Para piorar a relação de Rabelo com o líder religioso, uma viagem feita por Floro Bartolomeu ao Rio de Janeiro (agosto de 1913) para se encontrar com Antônio Nogueira Acióli e com o senador Pinheiro Machado foi pressentida como sinal de uma conspiração contra seu governo sob as bênçãos de Padre Cícero. Diante disso, Rabelo não hesitou em intensificar as ações contra Juazeiro. De fato, ao retornar a Nova Jerusalém, em novembro de 1913, Bartolomeu tinha um plano com o aval do senador gaúcho para destituir o coronel do poder.

 

O CONFRONTO

No dia 12 dezembro de 1913 reuniu-se em Juazeiro uma assembleia dissidente composta por deputados oposicionistas, e declarou-se a ilegalidade do governo de Franco Rabelo. Nomeou-se nessa ocasião um governo paralelo, tendo Floro Bartolomeu como presidente provisório.

A resposta de Rabelo foi rápida. No dia 15 de dezembro, as tropas estaduais estacionadas no Crato, sob o comando do coronel Ladislau Lourenço, deram início às operações de invasão a Juazeiro. No dia 20, a cidade santa foi ocupada pelas tropas do governo, tendo à frente o coronel Alípio Lopes, escolhido pessoalmente por Rabelo para dar fim à sedição.

Embora as investidas oficiais tenham provocado muita tensão em Juazeiro, a resistência dos fiéis de Padre Cícero, aliada ao ataque dos cangaceiros reunidos por Floro Bartolomeu, conseguiu vencer as forças oficiais. Cercada por tropas rabelistas, a cidade santa enfrentou a fome e a falta de munição. Apesar das dificuldades, o moral da tropa que entoava cânticos em louvor de Padre Cícero conseguiu resistir e contra-atacar. Graças a essa ofensiva, no dia 24 de janeiro de 1914 Crato foi ocupada por homens comandados por Bartolomeu. Seguiu-se a tomada de Barbalha. As cidades foram pilhadas, e com o espólio Juazeiro pôde se recompor da escassez de víveres e de munição em que se encontrava desde os ataques das forças rabelistas. Em marcha a pé e via estrada de ferro, os sediciosos de Juazeiro, tal como eram denominados, ocuparam Miguel Calmon, Senador Pompeu, Quixeramobim até marchar sobre Fortaleza, a 19 de março de 1914.

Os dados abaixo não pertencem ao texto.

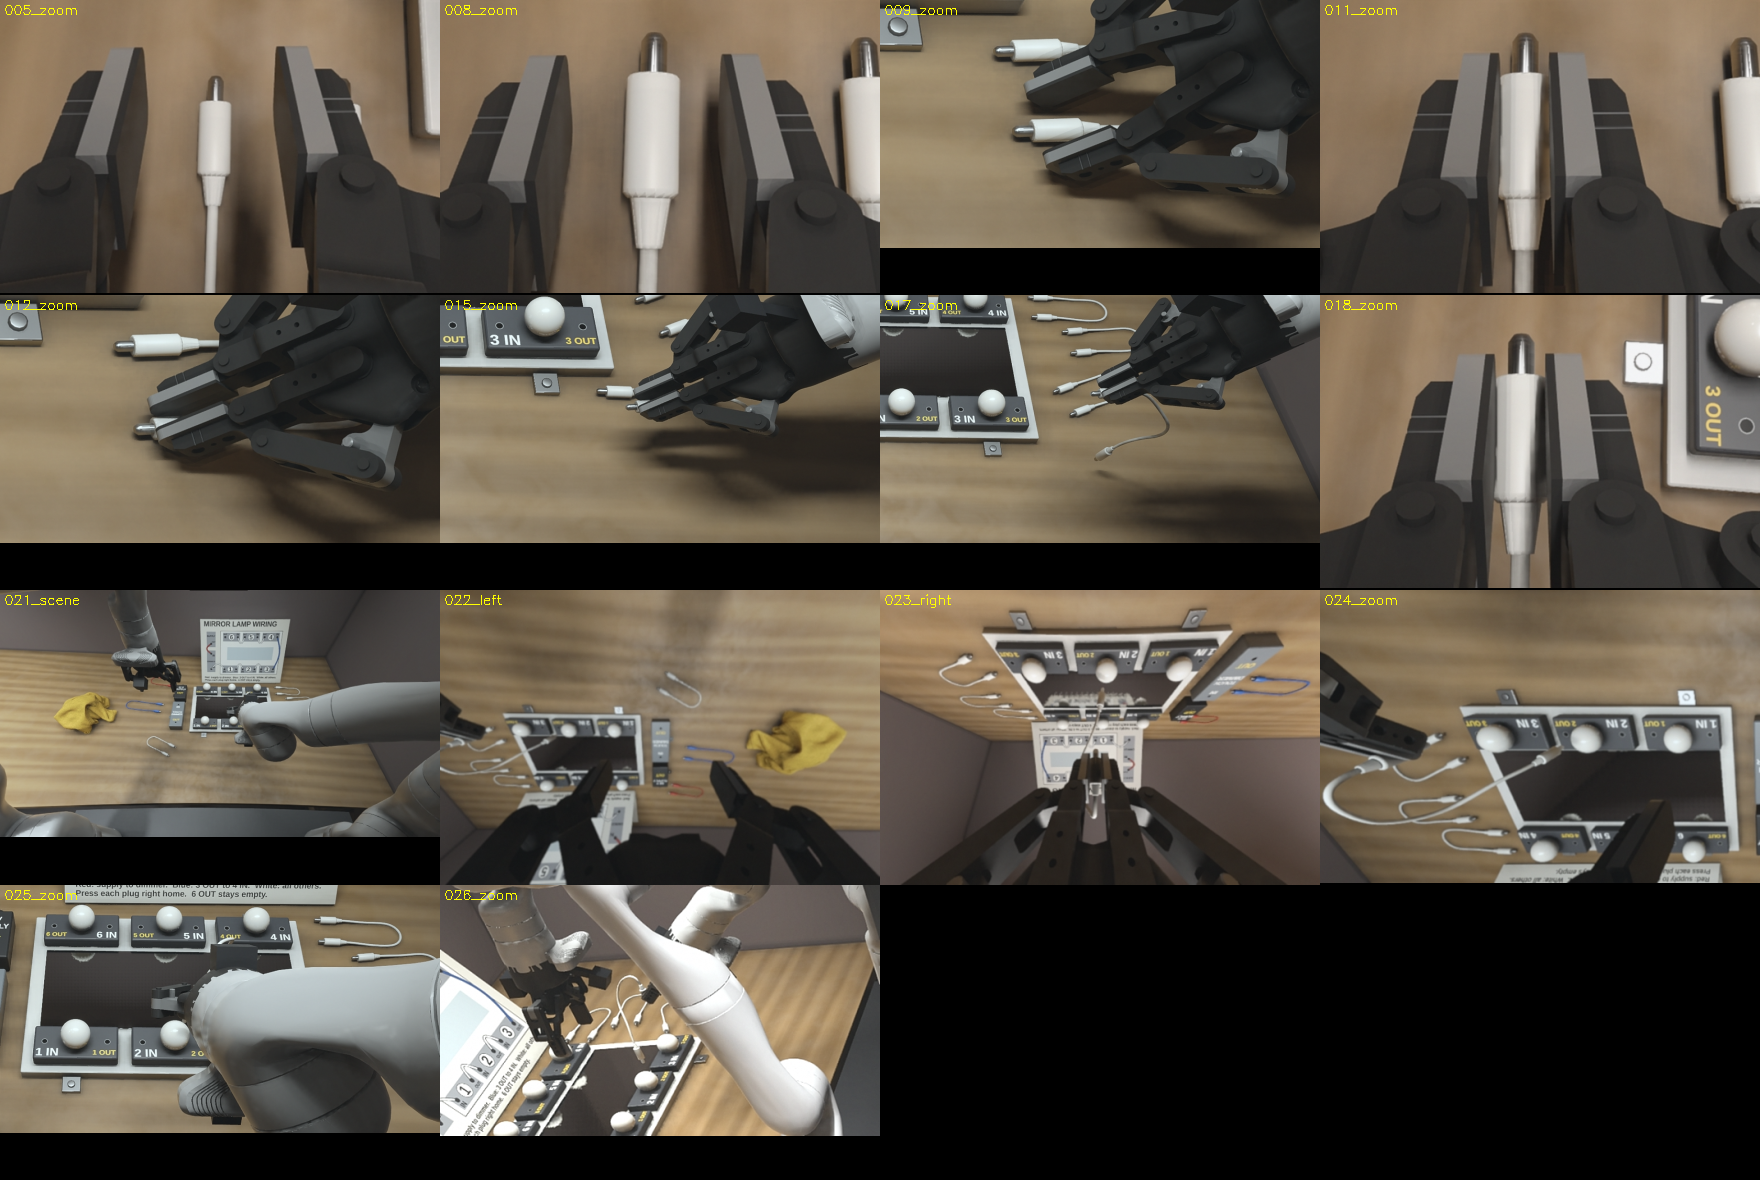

Conforme plano firmado pelo governo sob a liderança do senador Pinheiro Machado, seguiu para a capital cearense uma tropa federal para apoiar os revoltosos. Foi decretado o estado de sítio no Ceará, e o general Fernando Setembrino de Carvalho foi nomeado interventor no estado. Franco Rabelo deixou o governo e rumou para o Rio de Janeiro no dia 24 de março de 1914.

Estava concluída a revolução de Juazeiro. Como troféu, a Nova Jerusalém foi elevada à categoria de cidade a 23 de julho do mesmo ano, e Padre Cícero Romão Batista foi consagrado como um dos mais proeminentes coronéis da política republicana do país.

 

Rogério Rosa

 

FONTES: CAMURÇA, M. Marretas; CARONE, E. Republica; CARVALHO, F. Memórias;  DELLA CAVA, R. Milagre; FACÓ, R. Cangaceiros.